Maarten van der Weijden: ‘Schuldgevoel is nu minder’
Tweeënhalf jaar geleden keek Elfstedenzwemmer Maarten van der Weijden (37) een documentaire over twee bergbeklimmers. De een had een indrukwekkende bergklim niet overleefd, de ander wel. De man die de klim had gehaald, sprak in de documentaire over een ‘overlevingsschuld’: waarom had hij de tocht wel overleefd, en zijn maatje niet?
„Toen ik dat hoorde, kon ik mijn gevoel eindelijk een plekje geven”, vertelt Van der Weijden een week na de Tocht der Tochten. Hij wist meteen: het gevoel dat deze man omschrijft, is ook mijn gevoel.
De aanleiding
Van der Weijden kreeg op zijn negentiende de diagnose leukemie, een agressieve kankervorm waarvan slechts 4 op de 10 mensen geneest. Na vier chemokuren en een stamceltransplantatie werd hij vier jaar later volledig genezen verklaard. „Geweldig natuurlijk”, zegt de olympisch kampioen openwaterzwemmen, „maar ik kreeg ook last van een schuldgevoel. Als ik tegenover ongeneeslijk zieke kankerpatiënten sta, dan denk ik vaak: het is niet eerlijk dat ik het wél heb overleefd.”
De documentaire was de aanleiding tot het zwemmen van de monstertocht van, uiteindelijk, 163 kilometer. Hij wilde lijden, een bizarre prestatie leveren. Voor iedere gezwommen kilometer heeft Van der Weijden nu 27.337 euro opgehaald. Hij hoopt dat dit bedrag nog iets hoger wordt, zodat uiteindelijk de magische grens van 4,5 miljoen euro wordt bereikt. Goed voor elf verschillende onderzoeken naar kanker, die zijn goedgekeurd door de stichting KWF Kankerbestrijding.
De tocht
„Ik zit nog steeds op een roze wolk”, lacht Van der Weijden een dag na de huldiging in Waalwijk. Niet gek, want de teller staat inmiddels op 4,4 miljoen euro. Ter vergelijking: Serious Request haalde vorig jaar 5 miljoen euro op. Iedere euro die wordt gedoneerd, gaat linea recta naar kankeronderzoek.

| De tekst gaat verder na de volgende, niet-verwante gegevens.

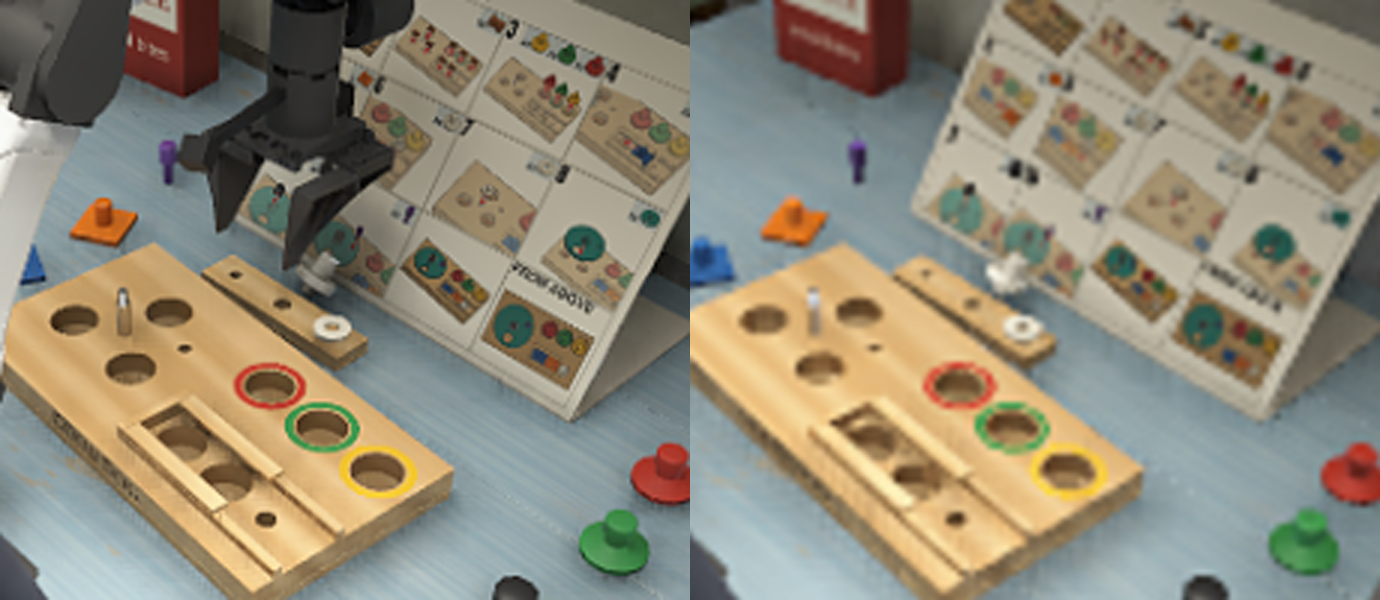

Dat is waarschijnlijk ook een van de successen, denkt Van der Weijden. „Alle vrijwilligers, inclusief ikzelf, deden dit volledig vrijwillig.” In de steden waren nergens reclameborden te zien van sponsoren, iets wat volgens hem het succes ook ten goede kwam. „In de Friese steden waren geen borden met merken te zien, maar met quotes van kankerpatiënten. Ondanks je dan minder geld kunt vragen van sponsoren, ben ik blij dat we die keuze hebben gemaakt. Het ging om de patiënten.”
Dat er zoveel aandacht voor zijn tocht was, had Van der Weijden van tevoren nooit gedacht. „Zelfs niet durven dromen”, geeft hij toe. Waar het mee te maken heeft, vindt hij een interessant vraagstuk, maar ook lastig te beantwoorden. „Een hype kun je niet voorspellen. Maar het heeft denk ik ook met een stukje kwetsbaarheid te maken. In de sport hoor je altijd te zeggen dat je het haalt, maar ik gaf zondagochtend vroeg aan dat mijn lijden wel een grens kent. Door die kwetsbaarheid werd de tocht ook tastbaar.”
Schuldgevoel
Van der Weijden was na de bekendmaking dat recreanten niet mochten meezwemmen, nog even bang dat alle aandacht om ‘zijn sportieve prestatie’ zou draaien. „Maar dat gebeurde niet. Het bijzondere was dat de zwemtocht en het doel in Friesland heel mooi samen kwamen. De steden gingen zo vol staan, dat de tocht iets van ons allemaal werd.”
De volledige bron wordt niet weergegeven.